In terms of debt, Germany is actually still relatively cheap within the EU. While Greece carries liabilities equal to 189 percent of the country’s economic output, Italy 152.6 percent and France 114.4 percent, the German ratio of 68.2 percent looks reasonable. In absolute terms, the debt of federal, state and local governments at the end of 2021 amounted to 2.32 trillion euros.
Not included in this figure, however, are the federal government’s now 28 special funds, that is, actually special debts or secondary budgets, including the 100 billion euros to better equip the Bundeswehr. The future state subsidies to the pension fund are also missing from the nominal debt figure. And another large item does not appear either: the Deutsche Bundesbank’s target balance.

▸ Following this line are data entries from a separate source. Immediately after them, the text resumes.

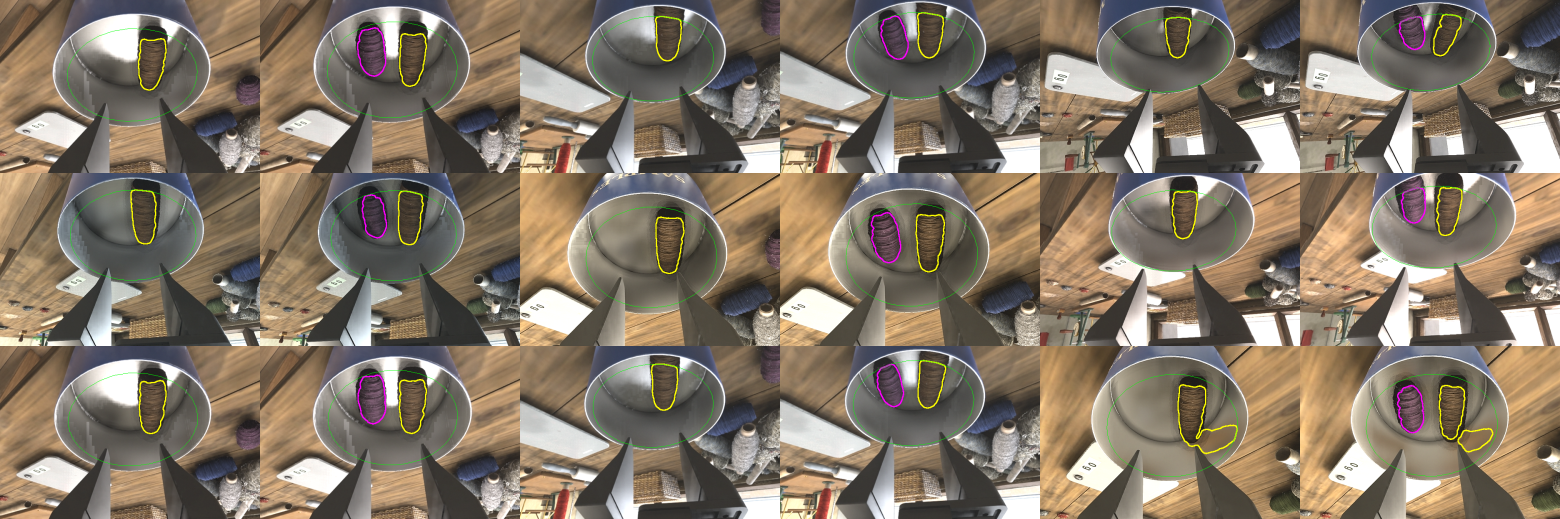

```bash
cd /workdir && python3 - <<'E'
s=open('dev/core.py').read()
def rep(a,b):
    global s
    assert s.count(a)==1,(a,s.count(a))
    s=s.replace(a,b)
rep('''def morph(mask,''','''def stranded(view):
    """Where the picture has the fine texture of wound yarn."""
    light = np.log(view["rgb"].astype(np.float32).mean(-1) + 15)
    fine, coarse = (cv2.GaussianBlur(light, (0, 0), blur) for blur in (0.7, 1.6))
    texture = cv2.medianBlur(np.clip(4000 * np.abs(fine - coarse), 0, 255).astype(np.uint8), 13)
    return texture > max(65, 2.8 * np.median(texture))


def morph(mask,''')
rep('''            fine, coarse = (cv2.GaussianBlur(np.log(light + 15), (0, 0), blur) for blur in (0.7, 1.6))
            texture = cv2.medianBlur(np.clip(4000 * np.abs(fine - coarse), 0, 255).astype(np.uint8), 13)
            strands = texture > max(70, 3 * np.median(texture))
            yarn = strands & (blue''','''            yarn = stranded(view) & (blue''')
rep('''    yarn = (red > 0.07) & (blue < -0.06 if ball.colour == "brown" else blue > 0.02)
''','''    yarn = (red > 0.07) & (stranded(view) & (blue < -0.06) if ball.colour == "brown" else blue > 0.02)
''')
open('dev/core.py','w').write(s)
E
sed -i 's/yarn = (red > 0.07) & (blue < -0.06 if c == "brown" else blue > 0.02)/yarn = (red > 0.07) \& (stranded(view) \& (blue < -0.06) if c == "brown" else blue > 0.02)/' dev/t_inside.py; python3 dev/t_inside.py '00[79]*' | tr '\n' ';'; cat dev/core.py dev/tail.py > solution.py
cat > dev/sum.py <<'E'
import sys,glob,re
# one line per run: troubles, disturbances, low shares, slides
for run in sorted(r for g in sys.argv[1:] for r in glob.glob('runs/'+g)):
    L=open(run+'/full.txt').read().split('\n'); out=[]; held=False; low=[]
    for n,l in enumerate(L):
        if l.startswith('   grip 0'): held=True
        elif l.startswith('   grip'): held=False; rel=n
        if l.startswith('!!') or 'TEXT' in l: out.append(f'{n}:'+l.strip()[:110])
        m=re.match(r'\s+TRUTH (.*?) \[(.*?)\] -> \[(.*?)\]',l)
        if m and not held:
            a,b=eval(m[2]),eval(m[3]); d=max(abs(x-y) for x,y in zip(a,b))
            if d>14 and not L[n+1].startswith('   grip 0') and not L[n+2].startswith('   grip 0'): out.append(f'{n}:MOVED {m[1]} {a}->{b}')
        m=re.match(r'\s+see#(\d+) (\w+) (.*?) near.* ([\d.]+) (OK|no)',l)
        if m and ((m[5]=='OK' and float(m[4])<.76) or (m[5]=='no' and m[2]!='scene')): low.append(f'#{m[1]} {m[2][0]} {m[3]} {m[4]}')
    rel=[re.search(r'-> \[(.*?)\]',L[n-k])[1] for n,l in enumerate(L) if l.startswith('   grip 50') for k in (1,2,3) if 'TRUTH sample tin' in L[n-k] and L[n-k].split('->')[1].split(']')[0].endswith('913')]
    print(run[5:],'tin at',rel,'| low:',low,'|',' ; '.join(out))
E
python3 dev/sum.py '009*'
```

The target system is a clearing practice among the national central banks of the euro countries. Originally, the money flows between the central banks were designed in such a way that no permanent mutual claims should arise between the countries. In fact, the system evolved into tacit lending from certain central banks to others. Here, Germany is exceptionally at the top within the EU, and by a large margin. Per On 31 July 2022, the Bundesbank had outstanding claims against other countries’ national banks totaling EUR 1.166 trillion. Italy is at the other end of the scale: its national bank owed a total of €568.1 billion to other Eurosystem central banks at the end of July 2022.
Should the European currency ever collapse, the Bundesbank would have to write off its outstanding debt (and the part of the ECB bonds that Germany is also responsible for). In fact, the abundant trillion had to be added to the regular 2.3 trillion euros in national debt.